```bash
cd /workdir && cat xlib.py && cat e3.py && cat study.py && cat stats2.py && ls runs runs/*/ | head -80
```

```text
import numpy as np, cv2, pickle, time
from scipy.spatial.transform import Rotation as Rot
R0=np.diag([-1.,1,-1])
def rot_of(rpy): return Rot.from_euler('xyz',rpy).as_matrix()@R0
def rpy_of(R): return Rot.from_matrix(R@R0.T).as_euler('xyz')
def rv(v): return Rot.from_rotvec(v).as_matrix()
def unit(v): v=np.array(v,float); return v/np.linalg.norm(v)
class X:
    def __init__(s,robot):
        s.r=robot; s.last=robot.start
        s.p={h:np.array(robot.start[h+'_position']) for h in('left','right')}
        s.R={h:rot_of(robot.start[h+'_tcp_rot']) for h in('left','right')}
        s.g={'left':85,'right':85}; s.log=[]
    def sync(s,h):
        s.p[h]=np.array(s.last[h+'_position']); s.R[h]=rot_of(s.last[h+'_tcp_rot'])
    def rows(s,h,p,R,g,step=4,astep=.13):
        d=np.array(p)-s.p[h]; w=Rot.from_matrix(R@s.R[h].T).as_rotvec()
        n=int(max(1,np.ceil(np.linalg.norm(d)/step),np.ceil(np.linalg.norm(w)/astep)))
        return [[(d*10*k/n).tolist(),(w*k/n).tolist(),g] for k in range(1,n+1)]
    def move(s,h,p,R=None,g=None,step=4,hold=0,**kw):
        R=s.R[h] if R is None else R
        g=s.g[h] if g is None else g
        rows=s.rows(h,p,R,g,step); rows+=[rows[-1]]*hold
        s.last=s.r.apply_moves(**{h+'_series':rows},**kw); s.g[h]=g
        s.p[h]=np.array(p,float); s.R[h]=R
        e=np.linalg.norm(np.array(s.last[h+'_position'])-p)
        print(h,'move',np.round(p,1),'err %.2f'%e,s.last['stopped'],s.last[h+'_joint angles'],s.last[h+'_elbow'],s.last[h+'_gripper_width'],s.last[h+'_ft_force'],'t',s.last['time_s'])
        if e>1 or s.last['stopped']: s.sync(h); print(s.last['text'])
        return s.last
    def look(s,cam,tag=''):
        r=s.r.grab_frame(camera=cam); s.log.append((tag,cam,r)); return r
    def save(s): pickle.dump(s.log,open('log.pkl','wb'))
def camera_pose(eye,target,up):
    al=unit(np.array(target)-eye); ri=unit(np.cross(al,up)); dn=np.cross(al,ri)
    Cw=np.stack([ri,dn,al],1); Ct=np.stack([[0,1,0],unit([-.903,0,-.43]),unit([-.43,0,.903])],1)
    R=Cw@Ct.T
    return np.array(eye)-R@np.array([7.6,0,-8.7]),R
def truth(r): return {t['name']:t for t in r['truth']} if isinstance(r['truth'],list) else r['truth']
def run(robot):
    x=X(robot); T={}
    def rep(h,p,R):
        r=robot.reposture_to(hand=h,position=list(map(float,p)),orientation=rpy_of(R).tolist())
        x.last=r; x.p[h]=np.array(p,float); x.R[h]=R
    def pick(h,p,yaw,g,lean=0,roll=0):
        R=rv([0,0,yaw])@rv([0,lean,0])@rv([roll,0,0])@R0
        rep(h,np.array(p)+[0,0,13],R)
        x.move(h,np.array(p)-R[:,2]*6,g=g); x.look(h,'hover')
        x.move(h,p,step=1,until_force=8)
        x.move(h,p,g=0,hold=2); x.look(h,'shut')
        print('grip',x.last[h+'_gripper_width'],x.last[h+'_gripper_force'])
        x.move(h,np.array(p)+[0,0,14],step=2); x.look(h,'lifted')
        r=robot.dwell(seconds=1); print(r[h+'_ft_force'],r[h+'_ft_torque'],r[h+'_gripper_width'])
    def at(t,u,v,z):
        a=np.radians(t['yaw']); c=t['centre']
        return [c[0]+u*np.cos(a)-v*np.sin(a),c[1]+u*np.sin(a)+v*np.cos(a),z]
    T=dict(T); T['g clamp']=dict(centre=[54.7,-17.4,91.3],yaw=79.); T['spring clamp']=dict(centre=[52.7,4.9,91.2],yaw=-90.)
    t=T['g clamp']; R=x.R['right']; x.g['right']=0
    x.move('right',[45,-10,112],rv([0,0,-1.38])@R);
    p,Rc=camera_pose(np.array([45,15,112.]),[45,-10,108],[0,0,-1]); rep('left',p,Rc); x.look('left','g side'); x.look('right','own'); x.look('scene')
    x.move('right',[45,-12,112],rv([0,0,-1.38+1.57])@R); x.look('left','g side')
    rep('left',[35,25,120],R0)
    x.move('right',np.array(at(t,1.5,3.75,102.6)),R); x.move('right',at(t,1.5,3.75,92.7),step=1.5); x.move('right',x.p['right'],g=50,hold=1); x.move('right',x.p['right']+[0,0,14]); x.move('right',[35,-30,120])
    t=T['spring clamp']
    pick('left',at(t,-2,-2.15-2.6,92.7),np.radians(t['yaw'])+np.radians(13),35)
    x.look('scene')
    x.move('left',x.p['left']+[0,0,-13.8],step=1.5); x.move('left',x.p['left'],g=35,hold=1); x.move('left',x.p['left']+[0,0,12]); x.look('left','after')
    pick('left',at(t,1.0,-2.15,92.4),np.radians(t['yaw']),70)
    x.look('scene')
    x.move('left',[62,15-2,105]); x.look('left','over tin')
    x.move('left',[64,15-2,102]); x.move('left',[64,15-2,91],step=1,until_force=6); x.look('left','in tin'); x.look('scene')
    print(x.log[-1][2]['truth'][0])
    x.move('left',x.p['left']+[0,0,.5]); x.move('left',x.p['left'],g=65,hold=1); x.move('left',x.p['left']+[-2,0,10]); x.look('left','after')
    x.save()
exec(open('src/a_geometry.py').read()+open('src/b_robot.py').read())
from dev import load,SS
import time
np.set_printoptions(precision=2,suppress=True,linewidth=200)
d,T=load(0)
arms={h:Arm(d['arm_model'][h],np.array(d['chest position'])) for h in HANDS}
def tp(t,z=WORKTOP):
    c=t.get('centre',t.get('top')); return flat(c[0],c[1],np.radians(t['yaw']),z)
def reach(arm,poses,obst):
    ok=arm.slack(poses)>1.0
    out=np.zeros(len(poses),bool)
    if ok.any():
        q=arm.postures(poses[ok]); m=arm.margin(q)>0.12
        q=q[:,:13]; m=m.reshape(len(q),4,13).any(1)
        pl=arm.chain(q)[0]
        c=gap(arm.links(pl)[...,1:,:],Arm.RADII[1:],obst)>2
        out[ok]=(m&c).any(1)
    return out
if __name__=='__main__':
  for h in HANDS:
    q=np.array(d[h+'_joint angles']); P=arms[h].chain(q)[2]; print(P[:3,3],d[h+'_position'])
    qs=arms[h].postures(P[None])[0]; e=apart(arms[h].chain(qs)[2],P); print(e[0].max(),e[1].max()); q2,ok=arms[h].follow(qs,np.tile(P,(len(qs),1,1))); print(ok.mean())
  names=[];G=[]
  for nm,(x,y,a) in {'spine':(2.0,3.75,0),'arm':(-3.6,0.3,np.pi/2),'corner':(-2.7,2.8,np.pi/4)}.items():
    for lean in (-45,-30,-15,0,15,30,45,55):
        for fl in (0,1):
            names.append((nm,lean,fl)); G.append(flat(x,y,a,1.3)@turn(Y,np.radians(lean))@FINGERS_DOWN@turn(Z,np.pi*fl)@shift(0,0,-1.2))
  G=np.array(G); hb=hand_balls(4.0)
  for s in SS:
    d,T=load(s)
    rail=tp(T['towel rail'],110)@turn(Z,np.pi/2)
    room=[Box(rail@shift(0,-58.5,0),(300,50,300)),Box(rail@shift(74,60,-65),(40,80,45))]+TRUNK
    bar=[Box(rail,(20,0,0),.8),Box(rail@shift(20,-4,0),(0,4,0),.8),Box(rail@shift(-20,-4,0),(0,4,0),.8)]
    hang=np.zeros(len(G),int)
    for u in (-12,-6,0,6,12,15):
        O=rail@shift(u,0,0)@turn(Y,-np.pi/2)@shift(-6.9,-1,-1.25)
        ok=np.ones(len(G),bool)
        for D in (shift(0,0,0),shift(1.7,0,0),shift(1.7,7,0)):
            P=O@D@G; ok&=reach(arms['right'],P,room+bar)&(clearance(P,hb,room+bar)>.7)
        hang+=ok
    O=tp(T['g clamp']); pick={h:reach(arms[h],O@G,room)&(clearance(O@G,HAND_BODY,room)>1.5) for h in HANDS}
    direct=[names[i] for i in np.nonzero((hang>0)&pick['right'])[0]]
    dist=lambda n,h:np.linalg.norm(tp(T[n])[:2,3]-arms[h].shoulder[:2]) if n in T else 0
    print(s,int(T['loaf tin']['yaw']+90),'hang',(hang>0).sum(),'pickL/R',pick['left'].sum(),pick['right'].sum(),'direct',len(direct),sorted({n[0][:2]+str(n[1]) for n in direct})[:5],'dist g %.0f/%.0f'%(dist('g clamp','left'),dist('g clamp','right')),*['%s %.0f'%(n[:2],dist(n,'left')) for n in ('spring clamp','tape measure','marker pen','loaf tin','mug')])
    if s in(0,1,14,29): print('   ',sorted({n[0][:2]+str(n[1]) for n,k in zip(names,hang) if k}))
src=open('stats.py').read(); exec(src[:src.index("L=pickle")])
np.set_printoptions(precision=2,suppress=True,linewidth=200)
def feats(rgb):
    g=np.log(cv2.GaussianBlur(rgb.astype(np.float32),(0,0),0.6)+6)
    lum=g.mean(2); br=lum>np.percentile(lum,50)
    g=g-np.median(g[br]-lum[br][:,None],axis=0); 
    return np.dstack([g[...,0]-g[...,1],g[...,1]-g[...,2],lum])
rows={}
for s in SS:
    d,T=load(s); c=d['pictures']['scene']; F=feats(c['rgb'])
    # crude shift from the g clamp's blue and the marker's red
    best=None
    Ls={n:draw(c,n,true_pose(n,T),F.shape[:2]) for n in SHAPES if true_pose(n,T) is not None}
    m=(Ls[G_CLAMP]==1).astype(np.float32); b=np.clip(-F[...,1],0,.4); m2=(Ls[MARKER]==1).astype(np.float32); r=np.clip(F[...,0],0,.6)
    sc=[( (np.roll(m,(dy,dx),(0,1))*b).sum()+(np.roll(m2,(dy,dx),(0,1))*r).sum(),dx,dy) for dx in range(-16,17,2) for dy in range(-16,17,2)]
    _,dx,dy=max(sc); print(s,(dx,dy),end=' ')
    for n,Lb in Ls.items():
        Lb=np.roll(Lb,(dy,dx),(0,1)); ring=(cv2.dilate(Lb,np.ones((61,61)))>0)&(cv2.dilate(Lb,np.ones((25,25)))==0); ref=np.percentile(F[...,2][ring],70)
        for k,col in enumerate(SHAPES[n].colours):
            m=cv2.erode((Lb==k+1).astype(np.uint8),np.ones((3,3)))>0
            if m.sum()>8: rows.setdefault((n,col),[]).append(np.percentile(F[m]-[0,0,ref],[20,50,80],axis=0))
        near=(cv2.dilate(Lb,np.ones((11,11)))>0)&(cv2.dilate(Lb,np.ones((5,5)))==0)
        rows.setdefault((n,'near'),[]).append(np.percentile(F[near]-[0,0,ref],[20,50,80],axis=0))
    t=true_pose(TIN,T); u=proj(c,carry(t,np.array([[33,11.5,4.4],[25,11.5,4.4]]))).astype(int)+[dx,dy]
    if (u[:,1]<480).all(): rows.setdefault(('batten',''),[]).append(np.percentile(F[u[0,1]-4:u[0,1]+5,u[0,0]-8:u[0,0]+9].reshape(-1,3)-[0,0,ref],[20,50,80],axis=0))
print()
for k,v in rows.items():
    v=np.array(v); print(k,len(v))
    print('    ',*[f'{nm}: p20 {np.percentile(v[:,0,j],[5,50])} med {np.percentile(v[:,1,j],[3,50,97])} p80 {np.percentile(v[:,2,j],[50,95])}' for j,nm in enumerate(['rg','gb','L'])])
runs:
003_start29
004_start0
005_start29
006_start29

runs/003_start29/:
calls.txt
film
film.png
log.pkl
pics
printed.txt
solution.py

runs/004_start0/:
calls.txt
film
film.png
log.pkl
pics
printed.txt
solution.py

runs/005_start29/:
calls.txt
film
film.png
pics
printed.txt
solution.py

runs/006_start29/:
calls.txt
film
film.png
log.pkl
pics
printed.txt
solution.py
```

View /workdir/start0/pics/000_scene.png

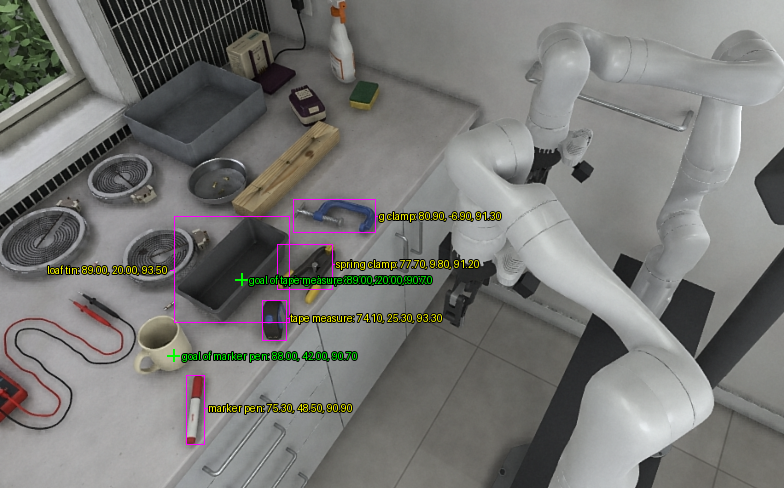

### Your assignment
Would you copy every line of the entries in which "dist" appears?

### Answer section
    dist=lambda n,h:np.linalg.norm(tp(T[n])[:2,3]-arms[h].shoulder[:2]) if n in T else 0
    print(s,int(T['loaf tin']['yaw']+90),'hang',(hang>0).sum(),'pickL/R',pick['left'].sum(),pick['right'].sum(),'direct',len(direct),sorted({n[0][:2]+str(n[1]) for n in direct})[:5],'dist g %.0f/%.0f'%(dist('g clamp','left'),dist('g clamp','right')),*['%s %.0f'%(n[:2],dist(n,'left')) for n in ('spring clamp','tape measure','marker pen','loaf tin','mug')])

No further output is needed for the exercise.